El pasado jueves, día 11 de enero, murió mi madre, Juana Engracia Esarte Palazón. Había nacido en una clínica de Pamplona en 1933, pero era de la salacenca villa de Jaurrieta. Hija de Pedro Esarte y de Eulalia Palazón, realizó sus estudios básicos en la escuela del pueblo y unos breves estudios de Comercio en Zaragoza. Posteriormente trabajó junto a su madre en su casa, llamada “Palazón”, en donde había una fonda y una tienda de ultramarinos. A los veinticuatro años se casó con Miguel Ansó Eguinoa, de Orbara (Valle de Aezkoa). Se dedicaba al transporte de madera desde el Irati y falleció dos años después dejándole a mi madre viuda y con un hijo de quince meses. Al jubilarse vino a vivir a Pamplona en donde ha pasado veinticinco años.

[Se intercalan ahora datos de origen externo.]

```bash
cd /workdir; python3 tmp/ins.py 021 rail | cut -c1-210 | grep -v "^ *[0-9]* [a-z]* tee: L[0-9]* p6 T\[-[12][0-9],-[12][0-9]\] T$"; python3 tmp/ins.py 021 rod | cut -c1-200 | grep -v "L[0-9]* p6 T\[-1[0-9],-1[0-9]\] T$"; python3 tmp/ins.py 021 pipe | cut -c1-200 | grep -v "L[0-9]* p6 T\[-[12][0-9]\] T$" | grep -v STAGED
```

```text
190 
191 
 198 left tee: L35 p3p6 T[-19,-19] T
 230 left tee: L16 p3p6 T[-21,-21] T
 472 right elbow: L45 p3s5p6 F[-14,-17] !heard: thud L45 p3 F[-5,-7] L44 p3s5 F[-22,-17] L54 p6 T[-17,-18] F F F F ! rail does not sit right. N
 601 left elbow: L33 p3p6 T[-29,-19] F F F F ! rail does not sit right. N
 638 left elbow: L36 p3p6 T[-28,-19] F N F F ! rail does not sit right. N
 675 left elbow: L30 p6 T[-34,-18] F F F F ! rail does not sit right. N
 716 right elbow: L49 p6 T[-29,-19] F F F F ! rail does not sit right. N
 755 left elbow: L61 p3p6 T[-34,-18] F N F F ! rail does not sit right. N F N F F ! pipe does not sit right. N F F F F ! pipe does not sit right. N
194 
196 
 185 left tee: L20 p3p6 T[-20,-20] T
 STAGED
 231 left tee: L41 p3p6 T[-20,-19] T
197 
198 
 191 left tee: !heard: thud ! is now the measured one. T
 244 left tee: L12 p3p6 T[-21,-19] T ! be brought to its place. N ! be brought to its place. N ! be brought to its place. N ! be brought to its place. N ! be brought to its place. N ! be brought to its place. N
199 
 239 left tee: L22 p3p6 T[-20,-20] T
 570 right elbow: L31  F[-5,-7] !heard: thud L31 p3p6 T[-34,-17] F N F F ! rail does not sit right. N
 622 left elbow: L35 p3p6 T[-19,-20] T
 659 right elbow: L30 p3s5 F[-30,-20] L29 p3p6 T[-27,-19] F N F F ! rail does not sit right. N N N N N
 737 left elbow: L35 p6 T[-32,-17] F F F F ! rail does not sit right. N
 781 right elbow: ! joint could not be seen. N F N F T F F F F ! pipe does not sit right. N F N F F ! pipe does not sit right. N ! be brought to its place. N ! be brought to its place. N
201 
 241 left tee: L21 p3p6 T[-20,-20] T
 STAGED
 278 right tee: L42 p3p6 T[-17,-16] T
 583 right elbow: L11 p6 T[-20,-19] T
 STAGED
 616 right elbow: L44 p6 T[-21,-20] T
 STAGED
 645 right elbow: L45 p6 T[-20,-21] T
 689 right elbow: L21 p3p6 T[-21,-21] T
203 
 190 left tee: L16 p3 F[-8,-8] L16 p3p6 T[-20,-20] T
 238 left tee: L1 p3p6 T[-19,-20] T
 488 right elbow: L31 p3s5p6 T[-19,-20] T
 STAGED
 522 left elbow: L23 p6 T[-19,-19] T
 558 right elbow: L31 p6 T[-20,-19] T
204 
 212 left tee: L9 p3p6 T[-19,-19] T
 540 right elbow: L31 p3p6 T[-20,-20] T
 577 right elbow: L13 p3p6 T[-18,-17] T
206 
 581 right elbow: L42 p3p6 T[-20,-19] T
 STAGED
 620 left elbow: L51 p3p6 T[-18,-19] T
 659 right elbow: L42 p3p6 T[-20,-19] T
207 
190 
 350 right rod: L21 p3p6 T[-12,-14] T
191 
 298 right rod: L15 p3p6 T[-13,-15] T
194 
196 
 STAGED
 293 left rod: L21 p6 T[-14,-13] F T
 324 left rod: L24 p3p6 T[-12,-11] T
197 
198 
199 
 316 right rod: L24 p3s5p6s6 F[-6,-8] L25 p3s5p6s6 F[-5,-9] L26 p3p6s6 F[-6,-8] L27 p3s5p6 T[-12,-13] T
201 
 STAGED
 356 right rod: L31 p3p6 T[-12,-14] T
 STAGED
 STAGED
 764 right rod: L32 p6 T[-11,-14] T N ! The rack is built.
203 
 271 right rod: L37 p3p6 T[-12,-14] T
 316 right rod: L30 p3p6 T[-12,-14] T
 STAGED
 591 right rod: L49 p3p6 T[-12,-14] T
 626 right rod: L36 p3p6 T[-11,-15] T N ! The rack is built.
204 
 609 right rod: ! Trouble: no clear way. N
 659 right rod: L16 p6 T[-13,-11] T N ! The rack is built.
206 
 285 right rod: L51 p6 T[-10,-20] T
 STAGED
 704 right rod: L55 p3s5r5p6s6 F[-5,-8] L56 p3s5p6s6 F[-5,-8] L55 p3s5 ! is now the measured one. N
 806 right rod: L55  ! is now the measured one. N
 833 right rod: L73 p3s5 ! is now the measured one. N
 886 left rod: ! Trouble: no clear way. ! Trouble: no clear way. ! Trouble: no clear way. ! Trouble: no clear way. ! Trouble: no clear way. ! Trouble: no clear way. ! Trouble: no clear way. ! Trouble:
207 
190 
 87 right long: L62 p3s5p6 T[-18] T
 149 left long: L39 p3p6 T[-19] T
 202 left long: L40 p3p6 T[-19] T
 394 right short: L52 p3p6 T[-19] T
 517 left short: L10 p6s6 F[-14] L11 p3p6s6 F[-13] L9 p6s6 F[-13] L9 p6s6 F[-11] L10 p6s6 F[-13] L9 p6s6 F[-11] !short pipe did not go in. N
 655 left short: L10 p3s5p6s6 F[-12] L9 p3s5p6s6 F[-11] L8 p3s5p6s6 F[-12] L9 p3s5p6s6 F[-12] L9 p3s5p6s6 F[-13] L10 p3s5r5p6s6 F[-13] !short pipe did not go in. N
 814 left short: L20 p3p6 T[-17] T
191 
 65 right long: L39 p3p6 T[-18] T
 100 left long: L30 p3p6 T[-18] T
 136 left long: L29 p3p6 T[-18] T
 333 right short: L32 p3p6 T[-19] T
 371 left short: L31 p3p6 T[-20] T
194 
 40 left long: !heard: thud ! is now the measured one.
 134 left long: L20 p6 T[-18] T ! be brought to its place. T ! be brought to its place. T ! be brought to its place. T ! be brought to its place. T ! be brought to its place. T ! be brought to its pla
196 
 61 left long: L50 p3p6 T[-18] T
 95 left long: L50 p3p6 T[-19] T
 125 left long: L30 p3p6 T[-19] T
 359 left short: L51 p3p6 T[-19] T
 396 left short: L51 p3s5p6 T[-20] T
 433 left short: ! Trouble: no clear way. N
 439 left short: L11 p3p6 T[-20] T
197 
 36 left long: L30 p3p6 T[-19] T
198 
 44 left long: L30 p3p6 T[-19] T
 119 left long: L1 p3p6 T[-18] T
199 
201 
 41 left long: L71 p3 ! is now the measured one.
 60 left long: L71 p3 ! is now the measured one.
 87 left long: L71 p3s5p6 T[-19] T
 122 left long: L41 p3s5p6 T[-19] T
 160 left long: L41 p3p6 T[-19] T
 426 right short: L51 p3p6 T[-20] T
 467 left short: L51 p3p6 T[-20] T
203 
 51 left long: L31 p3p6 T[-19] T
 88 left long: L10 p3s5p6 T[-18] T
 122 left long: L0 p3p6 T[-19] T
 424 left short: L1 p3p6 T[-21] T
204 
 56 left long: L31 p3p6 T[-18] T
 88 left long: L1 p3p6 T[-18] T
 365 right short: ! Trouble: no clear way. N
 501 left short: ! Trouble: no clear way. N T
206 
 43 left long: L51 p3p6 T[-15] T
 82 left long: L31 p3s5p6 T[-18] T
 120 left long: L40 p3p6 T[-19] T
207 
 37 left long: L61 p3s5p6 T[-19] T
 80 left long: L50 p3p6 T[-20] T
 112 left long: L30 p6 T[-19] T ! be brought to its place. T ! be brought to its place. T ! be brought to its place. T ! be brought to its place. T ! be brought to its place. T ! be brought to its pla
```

Noventa años, una vida extraordinariamente larga y, como es lógico, con muchas alegrías y disgustos. Despido a mi madre con dolor y emoción, pero también con serenidad, aceptando que la realidad es vida, muerte y transformación, misterio que todo lo impregna desde las partículas más elementales hasta el universo en expansión. No voy a hacer aquí ningún panegírico de mi madre ni voy a decir que era una mujer extraordinaria porque no es verdad. Mi madre era una persona como cualquiera de nosotros: con sus virtudes y sus defectos. Pequeñita, semejante a ese grano de mostaza del que habla la parábola del Evangelio, de genio vivo, con alguna que otra manía y tan obstinada en sus ideas que a veces me costaba mucho esfuerzo descabalgarle de ellas. Pero a la vez, de corazón generoso, lleno de simpatía y capaz de empatizar con cualquiera: pasear por Mendillorri con ella suponía pararse continuamente para hablar con gente que yo desconocía por completo. De respuestas rápidas e ingeniosas, se ganaba a los demás con facilidad. A todos los sitios que íbamos (ya fuese el hospital, la carnicería o la frutería) se encargaba de manifestar, aunque no viniese a cuento, que ella era de Jaurrieta. Porque mi madre practicaba, si se me permite una pincelada de humor, una especie de nacionalismo jaurrrietano. En Mendillorri no ha habido un solo día en el que en sus labios no aflorase la palabra Jaurrieta.
Hace cosa de tres años paseando por el barrio me dijo: “Que duro es tener que morirse”. Desde entonces ha tenido presente que entraba en la última etapa de su vida y, dado mi carácter despistado, a menudo me repetía las instrucciones: no quiero que me incineres, enterradme en Jaurrieta, ponme una esquela pequeña y hacedme un funeral sencillo. Y así lo hicimos el viernes día 12, bajo un límpido cielo azul, en un entorno resplandeciente por la nieve limpia, recién caída, y sobre un piso de cristal algo peligroso.
Viuda muy joven y con un hijo pequeño, no ha tenido una vida fácil, pero ¿quién la ha tenido? Solo unos pocos privilegiados pueden gozar de una vida regalada. Quizás por eso siempre tenía mucha preocupación por los más desfavorecidos. Y en este aspecto, desde luego, ha seguido la estela de Jesús de Nazaret: la he visto preparar bocadillos a los que llamaban a su puerta, dar de su pequeña pensión una cuota mensual a la Cruz Roja e inculcarme a mí desde pequeño la preocupación por el bienestar de los demás. Con frecuencia me solía repetir aquello que a su vez le decía su madre, mi abuela Eulalia: “Manos que no dais, ¿qué esperáis?”.
Estos últimos años la hemos atendido con esmero y ha muerto con tranquilidad en casa, a mi lado, gracias a la atención domiciliaria de los cuidados paliativos del Hospital San Juan de Dios, servicio que he valorado como un auténtico lujo. Cuidar a un anciano (lo digo sobre todo para los más jóvenes) requiere cierto esfuerzo y algunas renuncias. No lo voy a ocultar, pero tengo que decir también que tiene muchas recompensas en el plano personal. Los besicos que mi madre me ha dado estas últimas semanas (muchos más que en el resto de mi vida) compensan con creces cualquier sacrificio.
Le doy gracias a mi madre por todo, pero especialmente por haberme dado la vida, por su preocupación para que yo recibiera una buena formación y por trasmitirme valores cristianos. Una fe en Jesús que he tenido que actualizar para que fuera significativa para mi vida, pero nada puede actualizarse si previamente no está como potencia o como substrato.
Har ezazu betiko atsedena, pakean, zure Jaurrieta maitean. Beti izango zara bizirik gure bihotzean. Agur, ama.